My personal experience with this process suggests that “open” is the operative word.  Curiosity is like that first tug on the knot that starts the process of loosening it.  Once the door is open, through that initial inquiry, it allows acceptance and understanding to walk into the room, sometimes hand in hand, further unraveling the constraints on relationships, even our relationship with ourselves.  For example, my curiosity about what causes me to feel fatigued may lead to insight about cognitive load versus emotional load.  Maybe, I realize that am more stressed and depleted by emotional load.  So, even on a day when I haven’t had many commitments, worry about a friend who found a lump in her breast may have left me exhausted by the end of the day.  In contrast, I may have come home the week before from a day where I saw seven clients in a row, feeling energized by the many conversations and the good work we have done.  This insight may lead to feelings of tenderness and kindness towards my emotional self, and recognition of the affection I feel for my friend. As I begin to understand why I have been so burdened, I may also begin to accept that it has been a difficult day, and I may be able to overcome any frustration I feel at my need to go to bed early with the dishes still in the sink.  This gesture of kindness and empathy towards myself, research suggests, may increase the likelihood that I will be more open to and accepting of the lived experience of others. 

How can I train myself to be more empathic, you may ask?  Here are some suggestions to get started:

1.     Pause during your day to take your emotional “temperature”.  Become familiar with your  internal states.  You can use a 0-100 scale to rate your level of emotional arousal if you like.  Psychologists call this a SUDS scale, or Subjective Units of Distress Scale.  You can interpret it either as 0 = maximum distress or 0 = minimum distress, whatever makes the most sense to you.  Just remember to be consistent from one day to the next. 

2.     Notice the variations in your “emotional temperature” during the course of a day.  Wow!  Did you know there were so many different colors and textures in your inner world? Can you name the different emotions you feel? Name as many as you can! How many emotions do you notice at one time? See if you can count them!

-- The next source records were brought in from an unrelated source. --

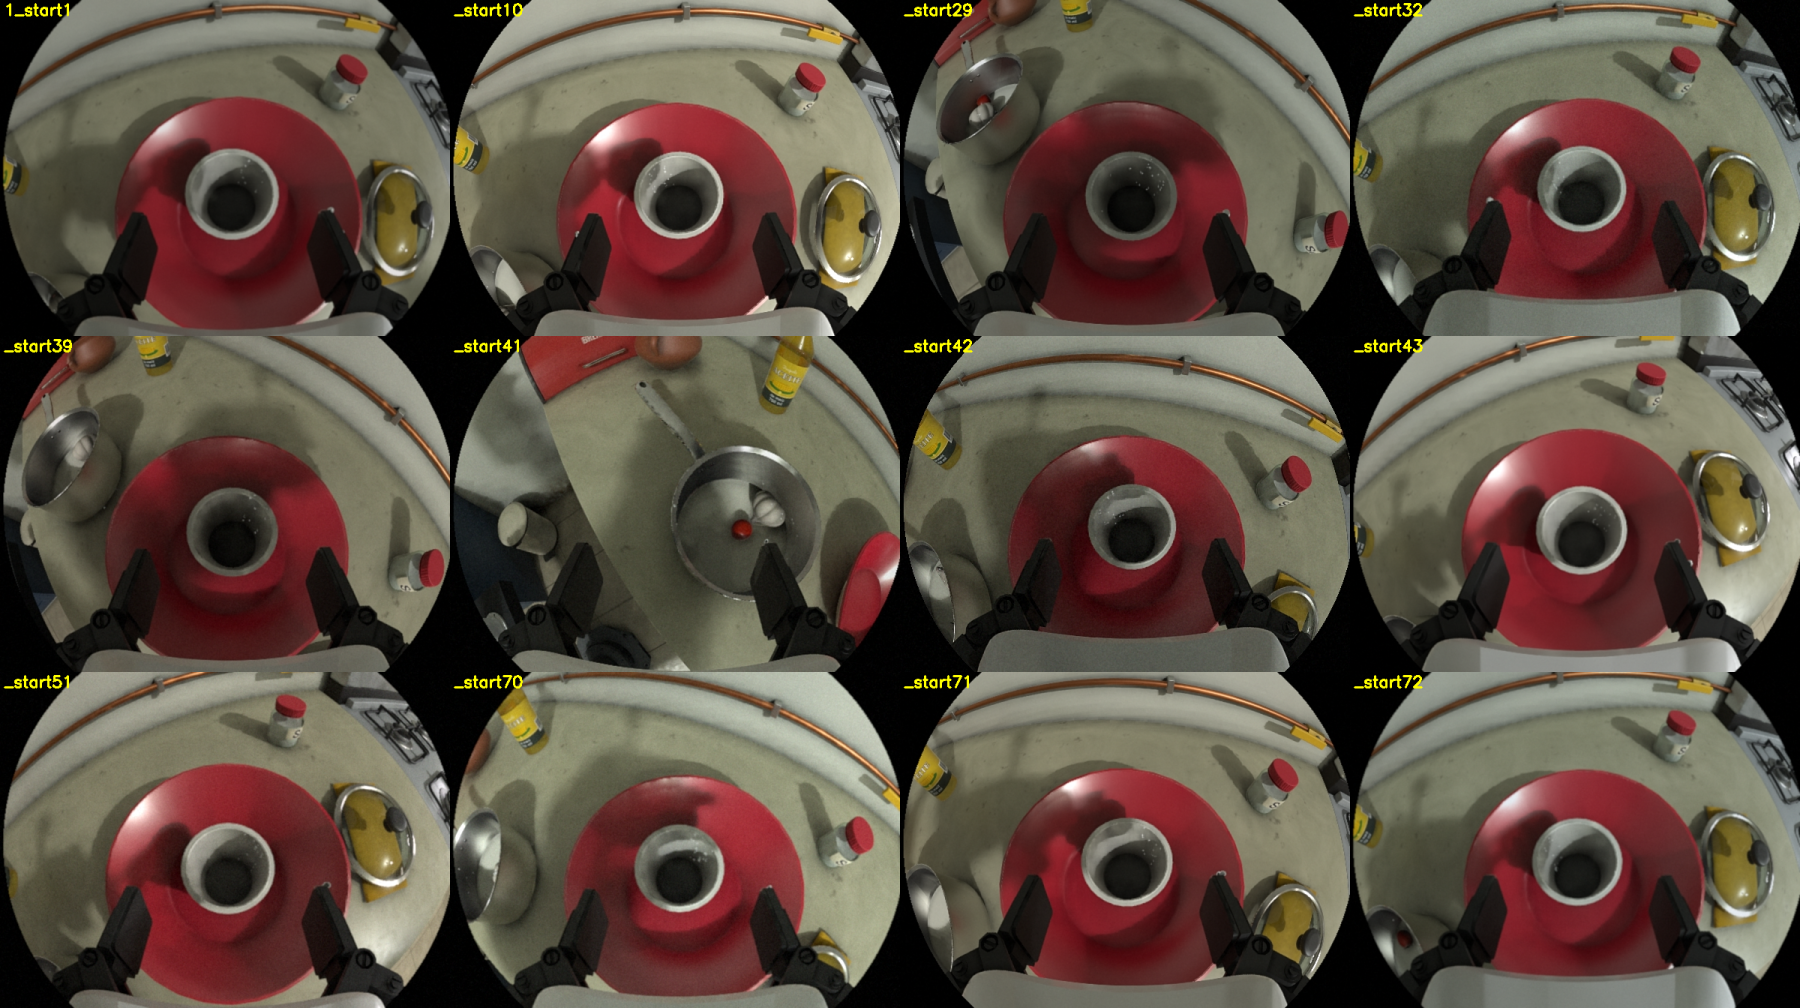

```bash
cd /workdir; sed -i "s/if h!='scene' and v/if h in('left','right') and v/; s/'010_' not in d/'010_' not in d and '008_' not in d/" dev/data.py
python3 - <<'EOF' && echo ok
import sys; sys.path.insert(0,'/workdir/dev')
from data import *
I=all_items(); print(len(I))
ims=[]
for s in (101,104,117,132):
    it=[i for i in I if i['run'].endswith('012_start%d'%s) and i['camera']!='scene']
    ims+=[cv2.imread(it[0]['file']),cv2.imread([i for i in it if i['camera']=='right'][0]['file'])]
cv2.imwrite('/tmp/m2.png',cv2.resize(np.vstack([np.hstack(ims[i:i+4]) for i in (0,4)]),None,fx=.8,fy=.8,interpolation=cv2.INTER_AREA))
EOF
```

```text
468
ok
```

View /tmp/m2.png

3.     Learn to be curious about why your arousal states change.  What leads to differences in your feelings?  Are there particular times of day/interactions/people/thoughts/activities that seem to be associated with changes in your mood?  Jot down some notes if you can so you start to write a ‘user’s manual’ for your own mind. 

4.     Practice accepting whatever comes up.  A daily mindfulness practice can be very helpful with this.  Here is an exercise that may help. You can spend any where from 5 to 15 minutes on this.

Sit comfortably where you will not be disturbed, your spine relaxed and upright. Close your eyes and take a few moments to settle into your breath. Observe, notice any thing that arises in your mind - this could be thoughts or memories, distractions or daydreams. Observe the content of your mind without judgement, there is no good or bad thought. There is nothing you need to do with these thoughts except to observe them; watch them rise and recede. If emotions or physical sensations arise, acknowledge them (you may say, “I notice an itch on my nose”), let them be, and bring your attention gently back to witnessing the activity of your mind.  Think of this like watching the clouds pass by as you lie under the sky. As the big blue of the sky is always there behind the clouds; notice how the part of you that is able just to watch your thoughts is always there behind the mental impressions.

Here are some of the resources I used for reference for writing this reflection.

  • Bråten, S. (2007). On being moved: From mirror neurons to empathy (Vol. 68): John Benjamins Publishing.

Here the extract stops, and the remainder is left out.